Кэссиди неохотно кивнул, отчетливо почувствовав злость и протест, исходящие от друга.
— Неужели твой отец совсем не дал тебе права выбора?!
— Если бы дал, я бы выбрал тебя, — он неожиданно для самого себя улыбнулся, глядя в карие глаза Алана, и тот на мгновение растерялся.
— Меня? Правда? Кэссиди…
— Абсолютная правда. Кроме тебя, я достойных альф не встречал. И ты мой лучший друг. Кого я ещё могу выбрать?

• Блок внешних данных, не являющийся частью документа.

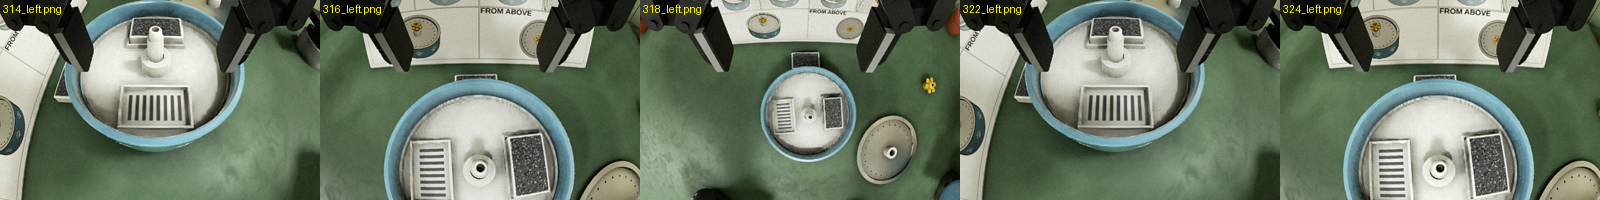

— Я бы… тоже выбрал только тебя, — тише произнёс Алан, и, заметив удивление в бирюзовых глазах, поспешно продолжил, пока тот не успел перебить. — Я выбрал бы тебя с первого дня, как ты внёсся в ту подворотню. Такой маленький, смелый и невозможно светлый. Я до сих пор помню, как ты первый раз улыбнулся мне, как звонко смеялся, едва очнувшись после тех отморозков. Пусть мне было всего двенадцать, я уже не хотел тебя отпускать. И сейчас не хочу, но понимаю, что ты никогда не будешь моим.
— Алан, ты это серьёзно?..
— А похоже, что шучу? Кэссиди, пока я ещё имею на это право, можно я поцелую тебя?
— Можно. — Собственный голос звучал глухо, едва различимо, а от слов Алана по коже расходились мурашки.
Ал склонился и аккуратно, почти невесомо, коснулся его губ своими. Задержался на мгновение, не желая отстраняться, а затем сорвался, целуя ещё, настойчивее, по-настоящему. И Кэссиди порывисто, почти отчаянно, обнял его, отвечая, сминая его губы и позволяя сминать свои, проникать языком внутрь, до бешеного сердцебиения, до нехватки дыхания и глупых несдержанных слёз в уголках глаз.
— Кэсси… — хриплый шепот и обжигающее кожу горячее дыхание вызывало уже совсем другое головокружение, то, в котором хотелось раствориться и сбежать от всего мира.
Губы Ала жадно и несдержанно прошлись по его шее, ладони скользнули по спине, обвивая талию. На морозе под падающим снегом стало жарко. И почти невозможно остановиться, но, слыша рядом шаги, Кэссиди резко распахнул глаза.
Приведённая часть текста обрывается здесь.